Water is being aerated to add oxygen and break down compounds in the water. The creek bed is also being churned up so that contaminated material there can come to the surface and be vacuumed away for disposal. The operation there runs 24/7.
Vogel said there is evidence that the cleanup is working.
“We’ve seen fish populations being restored. We’ve seen the aquatic life coming back 4 miles away, so it’s getting closer. So it’s a matter of time,” she said. “Things will be restored.”
The group then stopped at East Palestine High School, where Mike DeWine met with the district superintendent Chris Neifer.
He and Fran also joined students and staff in the high school’s cafeteria, where they chatted, signed autographs and posed for pictures.

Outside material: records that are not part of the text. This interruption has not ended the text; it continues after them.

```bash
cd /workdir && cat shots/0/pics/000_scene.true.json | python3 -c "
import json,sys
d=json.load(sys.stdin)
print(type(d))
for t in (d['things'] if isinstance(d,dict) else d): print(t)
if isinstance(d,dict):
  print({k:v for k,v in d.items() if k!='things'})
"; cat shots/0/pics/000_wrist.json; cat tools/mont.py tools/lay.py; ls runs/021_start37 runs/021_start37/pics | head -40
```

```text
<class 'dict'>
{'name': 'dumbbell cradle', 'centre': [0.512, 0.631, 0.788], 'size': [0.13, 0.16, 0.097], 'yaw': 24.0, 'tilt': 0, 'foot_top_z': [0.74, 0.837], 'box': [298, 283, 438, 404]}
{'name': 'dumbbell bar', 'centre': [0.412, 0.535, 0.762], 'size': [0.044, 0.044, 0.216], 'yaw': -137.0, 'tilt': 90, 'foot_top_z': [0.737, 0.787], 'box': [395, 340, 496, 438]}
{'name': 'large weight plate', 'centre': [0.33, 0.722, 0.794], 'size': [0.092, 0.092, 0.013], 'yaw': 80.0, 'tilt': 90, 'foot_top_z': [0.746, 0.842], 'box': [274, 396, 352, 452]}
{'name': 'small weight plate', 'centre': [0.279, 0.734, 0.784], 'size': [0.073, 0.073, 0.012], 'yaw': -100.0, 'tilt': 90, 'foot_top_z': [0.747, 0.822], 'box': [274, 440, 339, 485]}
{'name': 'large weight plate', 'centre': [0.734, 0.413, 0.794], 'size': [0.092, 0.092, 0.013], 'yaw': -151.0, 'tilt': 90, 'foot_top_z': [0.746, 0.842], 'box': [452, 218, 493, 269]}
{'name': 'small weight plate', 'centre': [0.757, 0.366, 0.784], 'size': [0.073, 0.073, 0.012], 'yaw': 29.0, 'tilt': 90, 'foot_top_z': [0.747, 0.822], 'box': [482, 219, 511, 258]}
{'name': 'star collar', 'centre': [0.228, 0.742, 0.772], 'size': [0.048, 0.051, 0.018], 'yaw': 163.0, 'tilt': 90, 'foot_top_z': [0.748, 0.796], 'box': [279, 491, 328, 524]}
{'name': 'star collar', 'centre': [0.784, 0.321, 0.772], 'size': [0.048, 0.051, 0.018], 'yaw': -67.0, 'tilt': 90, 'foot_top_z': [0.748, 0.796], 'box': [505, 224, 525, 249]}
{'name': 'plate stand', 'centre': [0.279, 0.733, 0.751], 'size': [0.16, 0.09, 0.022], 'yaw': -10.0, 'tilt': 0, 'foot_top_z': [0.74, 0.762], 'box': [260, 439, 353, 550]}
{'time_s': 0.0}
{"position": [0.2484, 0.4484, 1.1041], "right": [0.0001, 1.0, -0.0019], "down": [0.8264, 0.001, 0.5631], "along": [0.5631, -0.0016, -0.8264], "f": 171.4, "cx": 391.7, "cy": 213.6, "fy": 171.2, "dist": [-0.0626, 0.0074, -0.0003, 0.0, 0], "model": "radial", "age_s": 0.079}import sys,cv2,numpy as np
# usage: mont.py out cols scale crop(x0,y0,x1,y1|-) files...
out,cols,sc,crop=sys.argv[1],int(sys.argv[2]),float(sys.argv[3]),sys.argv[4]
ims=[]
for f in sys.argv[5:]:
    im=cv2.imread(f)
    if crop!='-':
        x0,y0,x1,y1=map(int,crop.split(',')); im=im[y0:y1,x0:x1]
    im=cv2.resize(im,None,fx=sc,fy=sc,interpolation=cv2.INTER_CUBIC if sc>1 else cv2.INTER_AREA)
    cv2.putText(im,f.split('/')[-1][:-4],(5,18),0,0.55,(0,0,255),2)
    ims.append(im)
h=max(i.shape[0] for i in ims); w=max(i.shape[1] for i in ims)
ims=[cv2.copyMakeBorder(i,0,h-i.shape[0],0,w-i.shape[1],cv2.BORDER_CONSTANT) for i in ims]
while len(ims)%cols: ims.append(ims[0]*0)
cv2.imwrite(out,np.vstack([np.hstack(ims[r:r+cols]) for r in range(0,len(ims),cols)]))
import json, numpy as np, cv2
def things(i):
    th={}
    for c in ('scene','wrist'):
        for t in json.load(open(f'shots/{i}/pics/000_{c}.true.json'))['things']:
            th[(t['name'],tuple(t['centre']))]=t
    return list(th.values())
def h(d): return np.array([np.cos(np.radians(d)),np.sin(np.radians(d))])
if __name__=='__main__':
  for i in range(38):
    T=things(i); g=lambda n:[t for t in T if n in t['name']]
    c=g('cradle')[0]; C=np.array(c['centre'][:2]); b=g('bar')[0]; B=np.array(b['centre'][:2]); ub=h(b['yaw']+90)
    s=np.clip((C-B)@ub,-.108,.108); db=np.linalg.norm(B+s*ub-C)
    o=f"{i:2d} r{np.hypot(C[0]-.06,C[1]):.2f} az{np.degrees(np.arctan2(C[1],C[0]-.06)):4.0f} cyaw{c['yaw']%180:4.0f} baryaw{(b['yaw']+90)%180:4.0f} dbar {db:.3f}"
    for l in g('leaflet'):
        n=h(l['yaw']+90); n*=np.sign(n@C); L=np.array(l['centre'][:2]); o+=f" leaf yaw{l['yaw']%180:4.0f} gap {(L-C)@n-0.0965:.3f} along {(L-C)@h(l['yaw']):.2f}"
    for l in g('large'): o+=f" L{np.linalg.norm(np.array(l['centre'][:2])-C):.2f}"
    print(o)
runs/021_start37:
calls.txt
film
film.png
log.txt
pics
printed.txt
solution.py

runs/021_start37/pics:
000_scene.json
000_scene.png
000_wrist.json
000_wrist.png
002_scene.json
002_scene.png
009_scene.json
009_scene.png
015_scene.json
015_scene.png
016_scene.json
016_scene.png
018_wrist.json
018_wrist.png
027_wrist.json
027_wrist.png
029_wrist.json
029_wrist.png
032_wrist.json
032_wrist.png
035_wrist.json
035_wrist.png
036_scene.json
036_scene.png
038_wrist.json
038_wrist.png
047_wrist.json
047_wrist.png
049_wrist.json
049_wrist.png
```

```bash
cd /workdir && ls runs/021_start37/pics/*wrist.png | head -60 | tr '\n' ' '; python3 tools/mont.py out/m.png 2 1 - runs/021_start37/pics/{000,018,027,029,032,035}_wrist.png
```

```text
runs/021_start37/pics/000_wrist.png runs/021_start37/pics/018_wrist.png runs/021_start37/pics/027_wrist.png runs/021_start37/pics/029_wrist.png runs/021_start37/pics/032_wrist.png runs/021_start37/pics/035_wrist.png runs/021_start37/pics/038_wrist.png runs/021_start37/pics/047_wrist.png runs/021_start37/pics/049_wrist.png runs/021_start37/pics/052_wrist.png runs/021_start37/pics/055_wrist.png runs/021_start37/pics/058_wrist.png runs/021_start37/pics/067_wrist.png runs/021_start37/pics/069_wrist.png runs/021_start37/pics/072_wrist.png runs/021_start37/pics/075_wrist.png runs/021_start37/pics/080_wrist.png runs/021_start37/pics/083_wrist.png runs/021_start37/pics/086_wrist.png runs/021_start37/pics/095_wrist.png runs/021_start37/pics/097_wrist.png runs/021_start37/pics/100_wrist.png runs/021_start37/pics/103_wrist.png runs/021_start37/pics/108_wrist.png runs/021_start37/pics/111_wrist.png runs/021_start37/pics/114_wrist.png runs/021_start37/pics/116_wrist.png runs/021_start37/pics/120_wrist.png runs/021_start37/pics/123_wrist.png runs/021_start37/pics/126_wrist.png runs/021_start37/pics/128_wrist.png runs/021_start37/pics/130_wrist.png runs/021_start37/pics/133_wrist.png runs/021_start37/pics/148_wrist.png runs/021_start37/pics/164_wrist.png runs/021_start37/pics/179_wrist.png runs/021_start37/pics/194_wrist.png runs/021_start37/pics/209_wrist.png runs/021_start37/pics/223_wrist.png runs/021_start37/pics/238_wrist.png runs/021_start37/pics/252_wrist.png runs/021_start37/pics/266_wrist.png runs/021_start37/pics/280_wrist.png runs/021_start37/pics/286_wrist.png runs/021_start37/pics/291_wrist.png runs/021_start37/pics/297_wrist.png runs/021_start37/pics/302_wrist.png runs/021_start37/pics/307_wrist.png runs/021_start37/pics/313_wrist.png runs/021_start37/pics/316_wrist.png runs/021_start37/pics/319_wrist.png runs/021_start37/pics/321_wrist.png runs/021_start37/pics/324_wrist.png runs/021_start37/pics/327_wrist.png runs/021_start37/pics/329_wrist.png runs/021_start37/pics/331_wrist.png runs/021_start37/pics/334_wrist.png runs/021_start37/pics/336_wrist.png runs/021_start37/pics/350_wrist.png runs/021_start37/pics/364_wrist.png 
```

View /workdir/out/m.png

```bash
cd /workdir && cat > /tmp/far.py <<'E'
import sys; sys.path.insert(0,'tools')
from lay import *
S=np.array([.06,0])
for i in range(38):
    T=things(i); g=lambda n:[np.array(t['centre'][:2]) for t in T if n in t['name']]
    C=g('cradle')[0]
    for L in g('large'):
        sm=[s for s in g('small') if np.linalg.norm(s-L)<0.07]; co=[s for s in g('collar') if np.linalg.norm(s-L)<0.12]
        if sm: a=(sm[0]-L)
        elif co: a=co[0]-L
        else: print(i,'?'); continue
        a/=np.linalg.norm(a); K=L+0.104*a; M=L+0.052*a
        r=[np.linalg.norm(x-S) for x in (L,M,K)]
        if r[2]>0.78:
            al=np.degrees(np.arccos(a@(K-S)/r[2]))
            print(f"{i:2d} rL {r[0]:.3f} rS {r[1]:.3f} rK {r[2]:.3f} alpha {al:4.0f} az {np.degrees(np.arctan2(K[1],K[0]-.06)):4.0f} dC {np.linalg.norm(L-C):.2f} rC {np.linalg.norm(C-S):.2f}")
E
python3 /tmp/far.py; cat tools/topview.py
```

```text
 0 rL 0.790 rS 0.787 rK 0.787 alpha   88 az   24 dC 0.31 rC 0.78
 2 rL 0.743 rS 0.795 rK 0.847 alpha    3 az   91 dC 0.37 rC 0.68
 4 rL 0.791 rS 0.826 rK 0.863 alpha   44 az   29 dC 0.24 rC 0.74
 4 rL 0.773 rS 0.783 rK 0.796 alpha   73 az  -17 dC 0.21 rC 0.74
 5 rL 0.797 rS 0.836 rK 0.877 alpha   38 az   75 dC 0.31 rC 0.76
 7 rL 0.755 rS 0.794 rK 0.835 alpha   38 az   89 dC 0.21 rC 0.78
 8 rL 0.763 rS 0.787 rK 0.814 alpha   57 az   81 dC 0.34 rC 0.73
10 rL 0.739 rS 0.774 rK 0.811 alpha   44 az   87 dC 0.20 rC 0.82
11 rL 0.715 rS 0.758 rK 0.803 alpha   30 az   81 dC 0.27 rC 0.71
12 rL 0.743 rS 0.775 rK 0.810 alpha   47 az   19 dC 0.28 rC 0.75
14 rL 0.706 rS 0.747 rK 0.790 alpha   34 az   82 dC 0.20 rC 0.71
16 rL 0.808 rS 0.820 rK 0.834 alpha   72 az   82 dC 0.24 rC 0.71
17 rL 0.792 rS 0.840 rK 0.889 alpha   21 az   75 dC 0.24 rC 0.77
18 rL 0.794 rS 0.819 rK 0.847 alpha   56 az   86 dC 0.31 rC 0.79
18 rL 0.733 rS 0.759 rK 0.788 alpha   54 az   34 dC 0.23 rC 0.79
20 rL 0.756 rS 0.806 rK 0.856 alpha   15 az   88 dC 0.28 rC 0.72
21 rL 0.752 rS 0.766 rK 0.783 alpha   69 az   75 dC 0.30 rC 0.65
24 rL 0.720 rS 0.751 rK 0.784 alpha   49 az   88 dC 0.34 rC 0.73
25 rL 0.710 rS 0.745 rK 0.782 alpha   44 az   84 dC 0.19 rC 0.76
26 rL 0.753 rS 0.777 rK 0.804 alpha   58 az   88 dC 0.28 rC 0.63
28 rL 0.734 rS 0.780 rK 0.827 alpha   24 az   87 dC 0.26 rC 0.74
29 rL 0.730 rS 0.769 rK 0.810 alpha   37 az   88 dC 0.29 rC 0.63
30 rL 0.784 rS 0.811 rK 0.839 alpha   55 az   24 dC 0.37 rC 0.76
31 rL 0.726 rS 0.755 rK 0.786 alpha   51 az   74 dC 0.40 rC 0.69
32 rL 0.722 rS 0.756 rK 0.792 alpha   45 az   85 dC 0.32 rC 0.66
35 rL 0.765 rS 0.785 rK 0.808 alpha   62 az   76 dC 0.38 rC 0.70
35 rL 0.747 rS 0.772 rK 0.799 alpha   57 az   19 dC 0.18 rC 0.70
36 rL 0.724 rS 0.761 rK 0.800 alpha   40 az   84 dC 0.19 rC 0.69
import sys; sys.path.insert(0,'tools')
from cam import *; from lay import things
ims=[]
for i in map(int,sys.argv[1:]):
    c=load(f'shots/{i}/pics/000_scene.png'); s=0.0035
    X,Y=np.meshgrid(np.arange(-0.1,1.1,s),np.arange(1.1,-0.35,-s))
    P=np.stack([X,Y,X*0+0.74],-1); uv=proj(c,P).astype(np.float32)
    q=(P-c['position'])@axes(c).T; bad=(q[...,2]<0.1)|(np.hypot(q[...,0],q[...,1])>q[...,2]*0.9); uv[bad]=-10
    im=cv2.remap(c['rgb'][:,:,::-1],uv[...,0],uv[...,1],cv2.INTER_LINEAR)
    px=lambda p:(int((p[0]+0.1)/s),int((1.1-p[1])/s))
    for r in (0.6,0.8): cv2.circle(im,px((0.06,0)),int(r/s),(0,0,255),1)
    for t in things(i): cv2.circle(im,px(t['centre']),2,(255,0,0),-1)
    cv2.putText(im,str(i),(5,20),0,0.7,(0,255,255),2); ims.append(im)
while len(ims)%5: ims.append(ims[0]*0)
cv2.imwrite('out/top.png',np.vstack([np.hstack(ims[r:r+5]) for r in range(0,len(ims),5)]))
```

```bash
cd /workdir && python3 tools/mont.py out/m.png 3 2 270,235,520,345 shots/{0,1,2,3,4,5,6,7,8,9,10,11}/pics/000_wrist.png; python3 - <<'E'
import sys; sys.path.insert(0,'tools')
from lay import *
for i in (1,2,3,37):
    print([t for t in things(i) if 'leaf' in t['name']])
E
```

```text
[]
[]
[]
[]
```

On Tuesday, EPA Administrator Michael Regan visited the school. He talked with students and staff about the impact that the derailment has left.
The First Lady also went to The Brightside Project in Salem, where she helped pack boxes of supplies for a distribution happening Saturday.
The religious-based non-profit is putting together a big distribution drive this Saturday near the East Palestine Schools’ campus to help families in need in the village, as well as surrounding communities.
“We have been so blessed with product to give to them that the best thing that we could come up with was to take a convoy into town and do a community-wide distribution. So that’s kinda where the idea for Saturday came from. It’s the best way we can get all this product out to the families in the most time-efficient kind of way,” said Lisa Wallace with The Brightside Project.
Organizers say they’ve been receiving goods donated through the Amazon Wishlist program, as well as from individuals the world over.
They hope to pass out food, water and other necessities to help 700 families Saturday afternoon and 1,000 children.